1Produção científica da disciplina de Gerontologia,

2Acadêmica do Curso de Serviço Social do CEULP/ULBRA,

3Mestre em Gerontologia e Professor do Curso de Serviço Social do CEULP/ULBRA.

 

XI Exposição de Produções e Relatos de Experiências em Serviço Social do CEULP/ULBRA

 

 

RESUMO: O envelhecimento é algo inevitável em nossas vidas, muitos indivíduos procuram retardar essa fase da vida por meio de cirurgias plásticas e até mesmo atitudes mais joviais devido à crença que esta etapa significa ser incapaz se tornando apenas um peso para a sociedade e família. Sendo assim, este presente trabalho irá mostrar as possibilidades de envelhecer com qualidade de vida, o qual para se chegar, possuímos meios já garantidos por lei, além dos fatores psicossociais e socioculturais. Ao decorrer do exposto iremos fazer estudos do Estatuto do Idoso e alguns referenciais bibliográficos para melhor explicitar os fatores que influenciam para a efetividade de uma boa qualidade de vida.

 

PALAVRAS-CHAVE: Idoso. Qualidade de vida. Estatuto do Idoso.

 

INTRODUÇÃO: A boa qualidade de vida física, mental e social, é algo desejável para se mantiver o potencial de realização e desenvolvimento nesta fase da vida. Atividades saudáveis contribuem para a efetivação e garantia desta qualidade de vida entre eles: alimentação balanceada pratica de exercícios físicos, inserção sociocultural, atividades ocupacionais que lhes proporcionam prazer em realiza-las, relaxamento.
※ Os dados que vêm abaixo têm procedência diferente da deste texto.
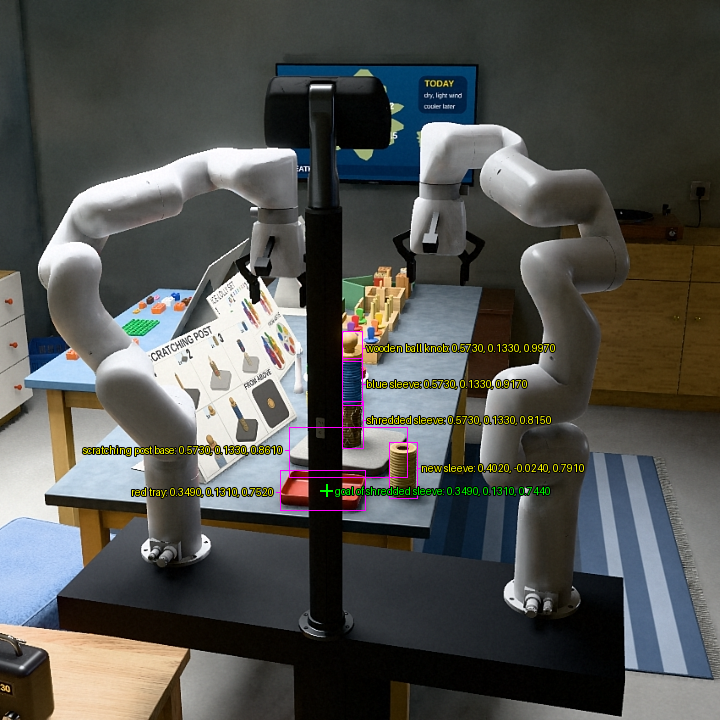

Um bom envelhecimento é muito mais que só a ausência de doenças e manutenção da capacidade funcional (fatores biológicos). A longevidade com qualidade de vida é uma busca incessante em todas as etapas de nossas vidas, este conceito surge como paradigmas para que as politicas publicas ampliem sua atenção para a efetivação deste.

 

 

MATERIAIS E MÉTODOS: Trata-se de uma pesquisa pura, com objetivo metodológico exploratório e abordagem qualitativa. Para alcançar o objetivo geral foi utilizado o procedimento bibliográfico com busca em livros, revistas (impressas e digitais), além do procedimento documental na utilização da Lei nº 10.741, de 1º de outubro de 2003, popularmente conhecida como Estatuto do Idoso – EI (BRASIL, 2003).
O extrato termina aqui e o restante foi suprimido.